Pour sa part, l'ancien Président provisoire de la République Moncef Marzouki est allé jusqu'à évoquer une menace contre la paix sociale si son arrestation persiste. «Libérez-le, si vous voulez du bien pour vous-même», a-t-il dit.
Descente au siège d'Ennahdha
Riadh Chaibi, conseiller de Rached Ghannouchi, a annoncé, pour sa part, qu'une descente a été effectuée au siège central du mouvement Ennahdha à Montplaisir.
Riadh Chaibi affirme qu'on leur a demandé d'évacuer les locaux sans autorisation judiciaire. Sauf que, selon le ministère de l'Intérieur, son arrestation intervient dans le cadre de la loi et suite à une autorisation délivrée par le Parquet.
Au fait, ces derniers rebondissements de taille qui secouent le mouvement Ennahdha reposent la question de l'islam politique en Tunisie. Quand on voit l'un des plus grands leaders mondiaux de l'islam politique finir dans une telle situation marquée surtout par des poursuites judiciaires interminables, on s'aperçoit que cette idéologie est en crise.
L'islam politique renvoie surtout à l'utilisation de la religion islamique dans le domaine politique et social. Cela peut inclure l'utilisation de principes islamiques pour établir des lois et des politiques, ou la promotion de la charia comme système juridique.

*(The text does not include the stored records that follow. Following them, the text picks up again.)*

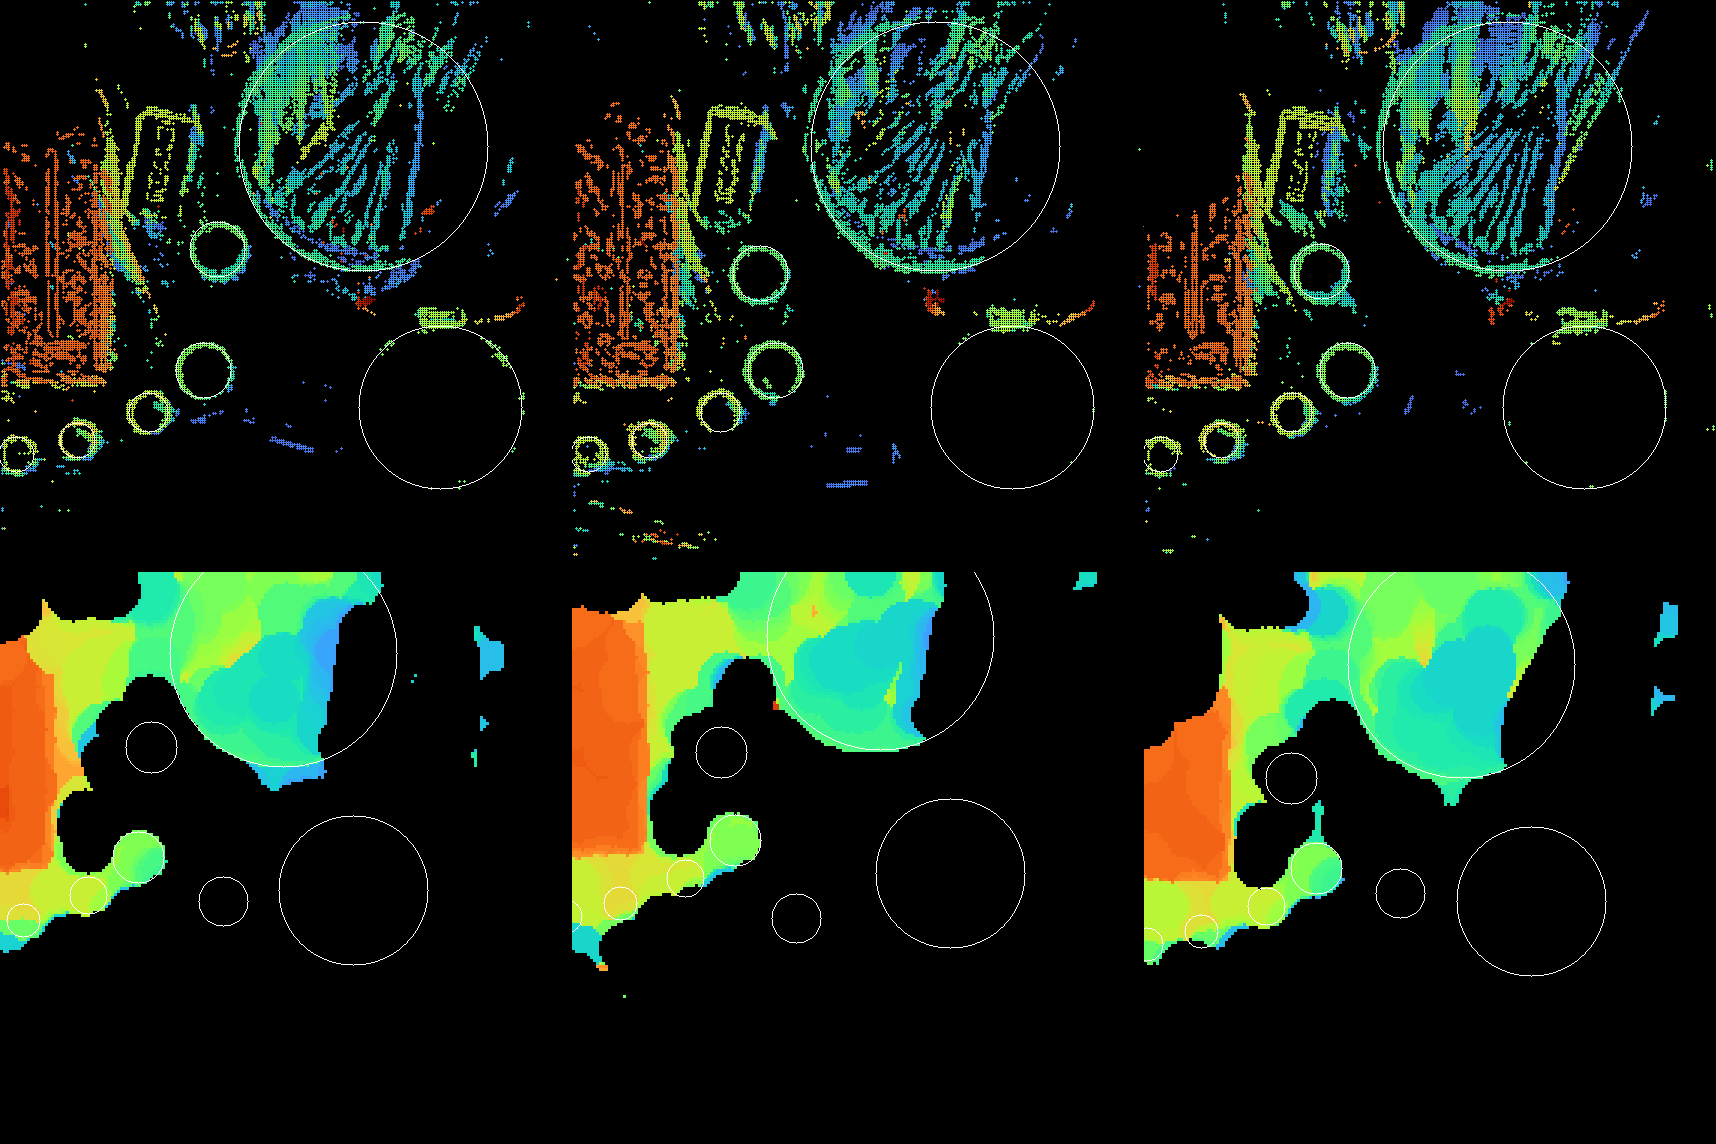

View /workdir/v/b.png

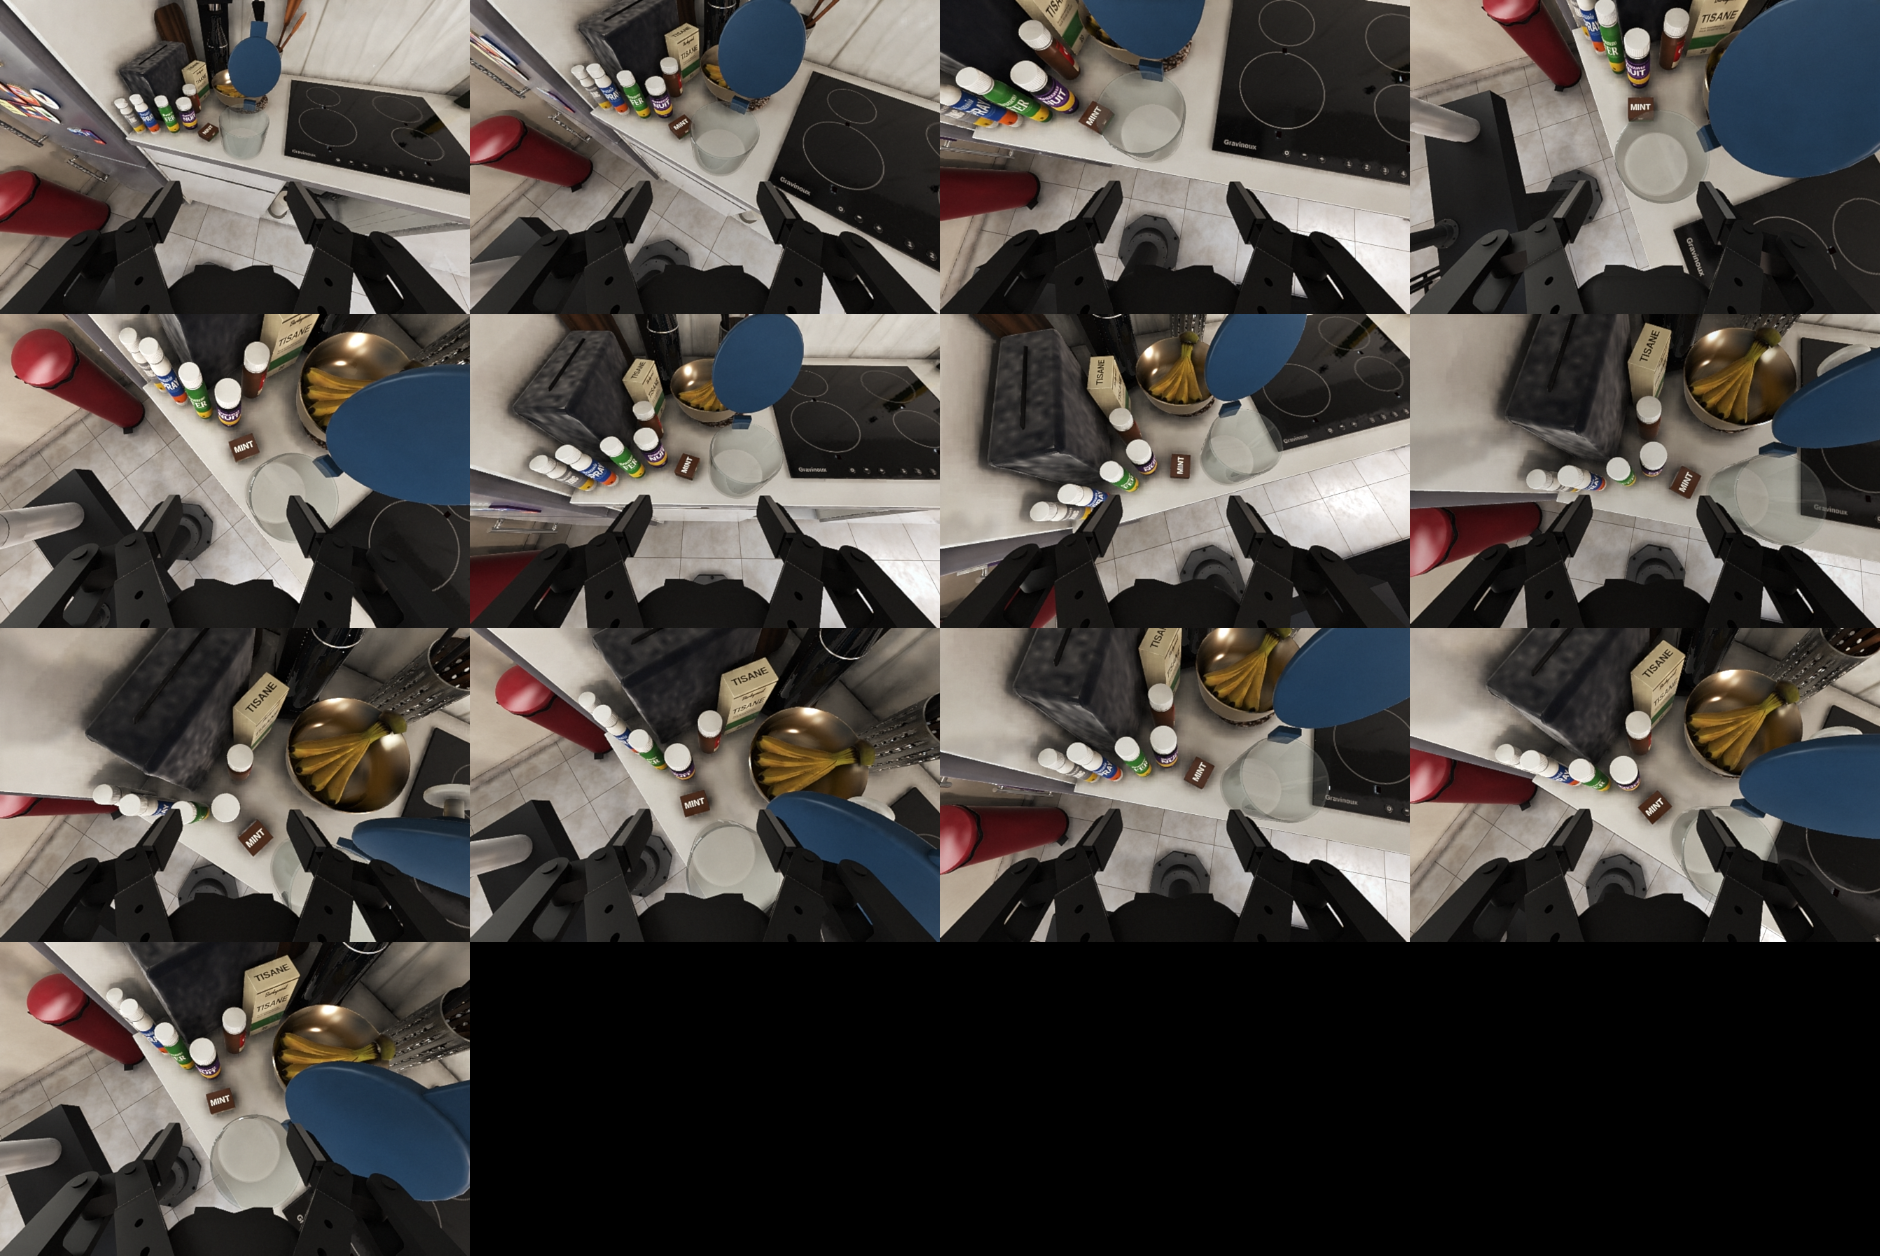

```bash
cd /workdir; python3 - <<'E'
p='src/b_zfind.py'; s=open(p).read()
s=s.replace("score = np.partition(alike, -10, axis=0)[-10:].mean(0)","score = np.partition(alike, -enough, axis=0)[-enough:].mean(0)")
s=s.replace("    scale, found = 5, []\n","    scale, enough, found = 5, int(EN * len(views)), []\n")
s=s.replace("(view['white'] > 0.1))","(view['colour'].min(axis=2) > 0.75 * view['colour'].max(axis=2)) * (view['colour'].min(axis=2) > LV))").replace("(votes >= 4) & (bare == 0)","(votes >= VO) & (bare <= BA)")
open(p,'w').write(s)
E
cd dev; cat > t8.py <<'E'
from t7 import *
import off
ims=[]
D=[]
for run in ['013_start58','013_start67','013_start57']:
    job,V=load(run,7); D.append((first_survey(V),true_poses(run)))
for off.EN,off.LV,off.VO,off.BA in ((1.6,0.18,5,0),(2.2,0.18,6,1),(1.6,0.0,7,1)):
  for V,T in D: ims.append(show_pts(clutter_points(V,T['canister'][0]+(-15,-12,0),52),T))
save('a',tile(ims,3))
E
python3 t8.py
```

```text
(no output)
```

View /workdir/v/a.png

Il peut prendre différentes formes, allant du conservatisme religieux à l'extrémisme violent. Certains groupes politiques islamiques ont été élus démocratiquement dans des pays comme la Tunisie, tandis que d'autres ont recours à la violence pour atteindre leurs objectifs politiques, comme l'État islamique et Al-Qaïda.
En effet, même si, en général, la Tunisie est considérée comme un exemple de transition démocratique réussie dans le monde arabe, avec des élections libres et équitables, une presse libre et une société civile active avec la forte présence de l'islam politique, les leaders de ce courant ont été toujours accusés d'oeuvrer pour la radicalisation de la société malgré les réformes identitaires annoncées par le parti Ennahdha.
Mais quel sera le sort du mouvement islamiste au vu de ces derniers rebondissements ?
Pour les observateurs de la scène politique tunisienne, le parti connaît l'une des phases les plus sombres de son histoire.
Arrestations, divisions internes, pressions, accusations, tout va à l'encore de sa stabilité. D'ores et déjà, avant les décisions du 25 juillet, le parti avait connu une période de grande division et le renouvellement du mandat de Ghannouchi à la tête du parti était contesté. Mais pour d'autres, le parti a toujours su dépasser ces périodes de turbulence et pourrait se repositionner au-devant de la scène politique, mais il semble que cette fois-ci la situation est tout autre et le parti risque en effet gros.
Il est connu pour tous que Rached Ghannouchi parvenait continuellement à préserver un certain équilibre au sein de son parti. Sa disparition, même provisoire, de la scène politique ne sera certainement pas sans conséquences sur son parti et sur l'avenir de l'islam politique en Tunisie et dans la région.
Autant dire que sur le plan international, malgré sa crise d'envergure, l'islam politique pourrait continuer à jouer un rôle important dans la politique des pays à majorité musulmane. Cependant, d'autres prédisent que l'islam politique pourrait perdre son influence à mesure que les sociétés se modernisent et que les citoyens réclament des droits et des libertés individuels.